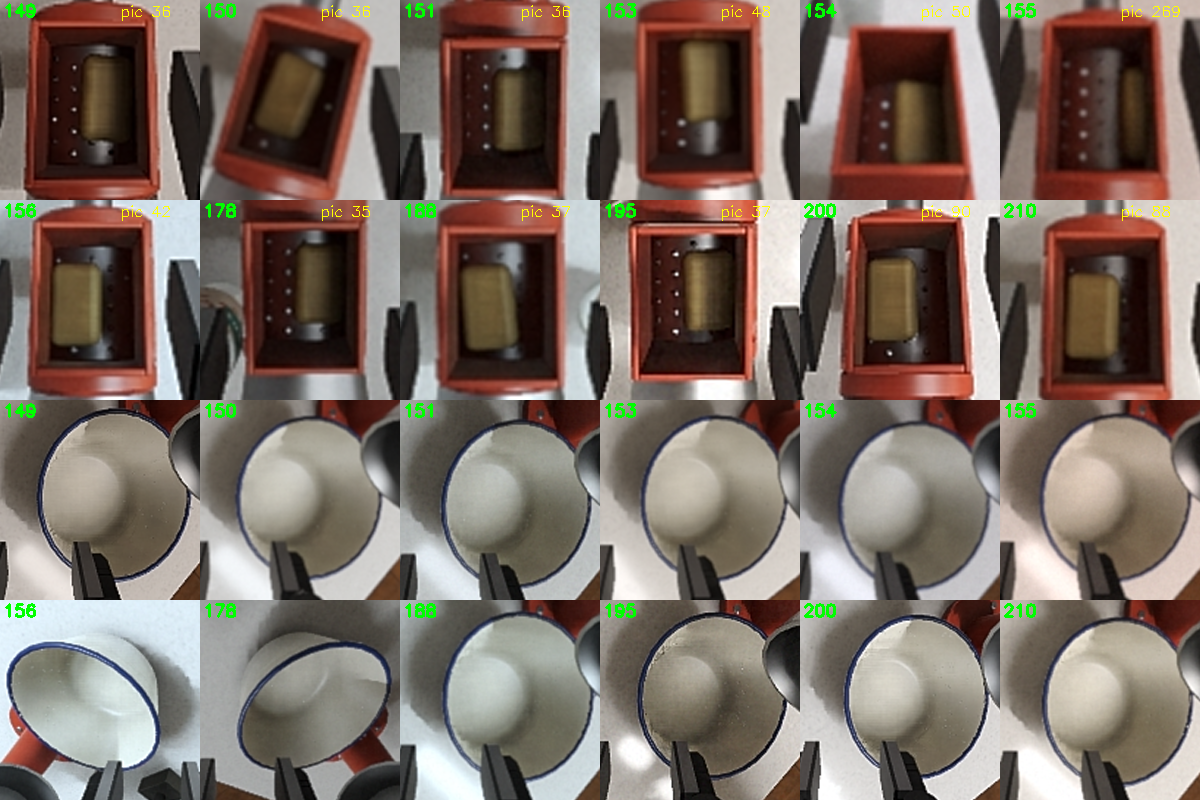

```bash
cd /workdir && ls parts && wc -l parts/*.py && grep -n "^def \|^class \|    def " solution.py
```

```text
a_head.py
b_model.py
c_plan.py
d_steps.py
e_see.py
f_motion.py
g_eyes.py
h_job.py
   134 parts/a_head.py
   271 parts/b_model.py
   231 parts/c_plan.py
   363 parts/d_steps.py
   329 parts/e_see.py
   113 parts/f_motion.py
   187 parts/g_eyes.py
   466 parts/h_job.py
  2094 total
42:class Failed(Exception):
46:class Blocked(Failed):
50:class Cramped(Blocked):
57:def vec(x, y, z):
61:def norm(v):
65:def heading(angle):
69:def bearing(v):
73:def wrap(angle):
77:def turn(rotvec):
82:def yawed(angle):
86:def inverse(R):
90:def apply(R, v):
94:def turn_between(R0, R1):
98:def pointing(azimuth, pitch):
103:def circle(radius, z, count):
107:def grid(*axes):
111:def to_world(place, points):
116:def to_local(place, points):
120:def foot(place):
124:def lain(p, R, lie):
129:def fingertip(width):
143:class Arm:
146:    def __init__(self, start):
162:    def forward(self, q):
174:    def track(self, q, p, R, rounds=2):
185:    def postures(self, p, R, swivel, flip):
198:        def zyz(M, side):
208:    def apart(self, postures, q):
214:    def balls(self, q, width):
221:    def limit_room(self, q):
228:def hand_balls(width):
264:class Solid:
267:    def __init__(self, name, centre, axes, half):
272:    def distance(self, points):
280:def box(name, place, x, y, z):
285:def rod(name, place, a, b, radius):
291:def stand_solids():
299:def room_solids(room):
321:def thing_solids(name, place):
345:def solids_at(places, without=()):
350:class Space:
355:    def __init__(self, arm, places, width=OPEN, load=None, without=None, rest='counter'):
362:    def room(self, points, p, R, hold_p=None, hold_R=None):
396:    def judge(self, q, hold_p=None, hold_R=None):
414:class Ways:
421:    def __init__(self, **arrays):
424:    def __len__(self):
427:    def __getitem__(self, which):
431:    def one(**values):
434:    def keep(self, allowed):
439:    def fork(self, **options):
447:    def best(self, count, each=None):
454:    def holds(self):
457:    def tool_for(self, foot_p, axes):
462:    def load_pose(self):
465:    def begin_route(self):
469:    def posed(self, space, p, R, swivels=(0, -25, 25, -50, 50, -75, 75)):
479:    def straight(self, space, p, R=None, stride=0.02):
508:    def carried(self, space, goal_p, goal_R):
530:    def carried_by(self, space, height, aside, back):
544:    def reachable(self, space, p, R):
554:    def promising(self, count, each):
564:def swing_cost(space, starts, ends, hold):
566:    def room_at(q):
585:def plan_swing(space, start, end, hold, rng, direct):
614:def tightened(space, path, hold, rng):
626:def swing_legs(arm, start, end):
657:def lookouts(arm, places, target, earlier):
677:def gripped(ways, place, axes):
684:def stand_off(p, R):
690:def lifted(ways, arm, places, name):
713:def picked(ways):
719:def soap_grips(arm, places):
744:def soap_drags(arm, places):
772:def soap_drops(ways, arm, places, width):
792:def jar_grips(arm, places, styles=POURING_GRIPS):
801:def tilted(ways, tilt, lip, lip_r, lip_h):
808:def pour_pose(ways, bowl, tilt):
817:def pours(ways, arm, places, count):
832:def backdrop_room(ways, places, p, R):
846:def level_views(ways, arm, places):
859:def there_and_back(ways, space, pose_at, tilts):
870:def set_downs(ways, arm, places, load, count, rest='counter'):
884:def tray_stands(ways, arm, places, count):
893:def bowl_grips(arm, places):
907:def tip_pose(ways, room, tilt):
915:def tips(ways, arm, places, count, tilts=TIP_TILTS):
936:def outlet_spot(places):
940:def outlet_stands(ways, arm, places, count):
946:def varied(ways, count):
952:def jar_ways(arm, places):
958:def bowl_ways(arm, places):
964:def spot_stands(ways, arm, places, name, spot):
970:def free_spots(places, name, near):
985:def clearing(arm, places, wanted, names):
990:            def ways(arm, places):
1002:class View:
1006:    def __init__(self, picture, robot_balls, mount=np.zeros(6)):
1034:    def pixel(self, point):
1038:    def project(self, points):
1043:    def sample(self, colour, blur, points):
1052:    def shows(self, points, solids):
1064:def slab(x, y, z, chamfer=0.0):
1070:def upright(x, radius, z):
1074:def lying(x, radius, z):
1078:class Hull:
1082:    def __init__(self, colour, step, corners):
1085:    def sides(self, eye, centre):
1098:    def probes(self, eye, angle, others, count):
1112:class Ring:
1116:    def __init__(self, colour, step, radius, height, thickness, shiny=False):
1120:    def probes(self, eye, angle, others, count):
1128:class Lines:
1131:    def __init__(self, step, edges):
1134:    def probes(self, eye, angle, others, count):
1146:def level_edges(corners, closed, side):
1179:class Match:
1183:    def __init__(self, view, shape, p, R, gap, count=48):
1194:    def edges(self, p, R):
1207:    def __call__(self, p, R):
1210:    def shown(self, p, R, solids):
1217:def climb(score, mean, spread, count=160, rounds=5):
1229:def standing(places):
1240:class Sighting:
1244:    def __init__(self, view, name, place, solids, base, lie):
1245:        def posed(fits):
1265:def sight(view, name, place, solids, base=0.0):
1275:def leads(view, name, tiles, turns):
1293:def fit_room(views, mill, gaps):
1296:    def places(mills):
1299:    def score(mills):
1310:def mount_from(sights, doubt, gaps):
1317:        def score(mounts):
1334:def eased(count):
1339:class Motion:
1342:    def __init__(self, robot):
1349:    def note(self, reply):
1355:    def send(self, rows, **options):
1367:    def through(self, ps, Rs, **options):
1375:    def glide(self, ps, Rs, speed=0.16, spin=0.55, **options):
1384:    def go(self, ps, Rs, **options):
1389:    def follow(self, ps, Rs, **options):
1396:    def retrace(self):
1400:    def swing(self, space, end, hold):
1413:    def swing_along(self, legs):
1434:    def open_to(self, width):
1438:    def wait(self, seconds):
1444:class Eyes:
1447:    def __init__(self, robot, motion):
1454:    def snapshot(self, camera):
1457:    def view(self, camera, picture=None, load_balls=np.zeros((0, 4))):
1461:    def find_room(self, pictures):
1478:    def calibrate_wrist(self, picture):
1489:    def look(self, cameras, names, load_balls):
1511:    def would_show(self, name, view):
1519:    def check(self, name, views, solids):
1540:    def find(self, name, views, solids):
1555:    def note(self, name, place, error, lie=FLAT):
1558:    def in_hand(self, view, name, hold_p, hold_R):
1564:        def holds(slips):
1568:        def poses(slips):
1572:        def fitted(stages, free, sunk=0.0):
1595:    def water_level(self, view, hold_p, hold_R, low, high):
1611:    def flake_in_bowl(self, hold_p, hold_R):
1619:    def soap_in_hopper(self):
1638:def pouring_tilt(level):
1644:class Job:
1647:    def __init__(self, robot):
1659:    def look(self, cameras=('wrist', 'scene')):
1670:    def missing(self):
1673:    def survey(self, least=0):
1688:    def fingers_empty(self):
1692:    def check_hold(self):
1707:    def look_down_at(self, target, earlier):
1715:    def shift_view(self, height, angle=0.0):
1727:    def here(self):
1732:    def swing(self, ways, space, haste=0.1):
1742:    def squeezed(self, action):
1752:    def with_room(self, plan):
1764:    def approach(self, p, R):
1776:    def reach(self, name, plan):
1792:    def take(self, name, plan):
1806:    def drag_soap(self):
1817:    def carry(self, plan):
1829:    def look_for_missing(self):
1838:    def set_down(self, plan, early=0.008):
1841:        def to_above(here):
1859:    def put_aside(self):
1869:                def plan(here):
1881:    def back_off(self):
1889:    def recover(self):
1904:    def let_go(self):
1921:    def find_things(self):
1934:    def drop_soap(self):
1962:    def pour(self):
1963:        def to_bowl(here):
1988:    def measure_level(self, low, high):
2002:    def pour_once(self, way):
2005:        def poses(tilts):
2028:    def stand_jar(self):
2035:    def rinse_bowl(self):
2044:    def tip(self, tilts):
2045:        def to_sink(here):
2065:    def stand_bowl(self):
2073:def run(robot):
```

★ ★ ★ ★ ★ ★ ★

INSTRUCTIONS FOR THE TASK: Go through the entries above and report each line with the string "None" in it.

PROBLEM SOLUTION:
355:    def __init__(self, arm, places, width=OPEN, load=None, without=None, rest='counter'):
362:    def room(self, points, p, R, hold_p=None, hold_R=None):
396:    def judge(self, q, hold_p=None, hold_R=None):
447:    def best(self, count, each=None):
479:    def straight(self, space, p, R=None, stride=0.02):
1457:    def view(self, camera, picture=None, load_balls=np.zeros((0, 4))):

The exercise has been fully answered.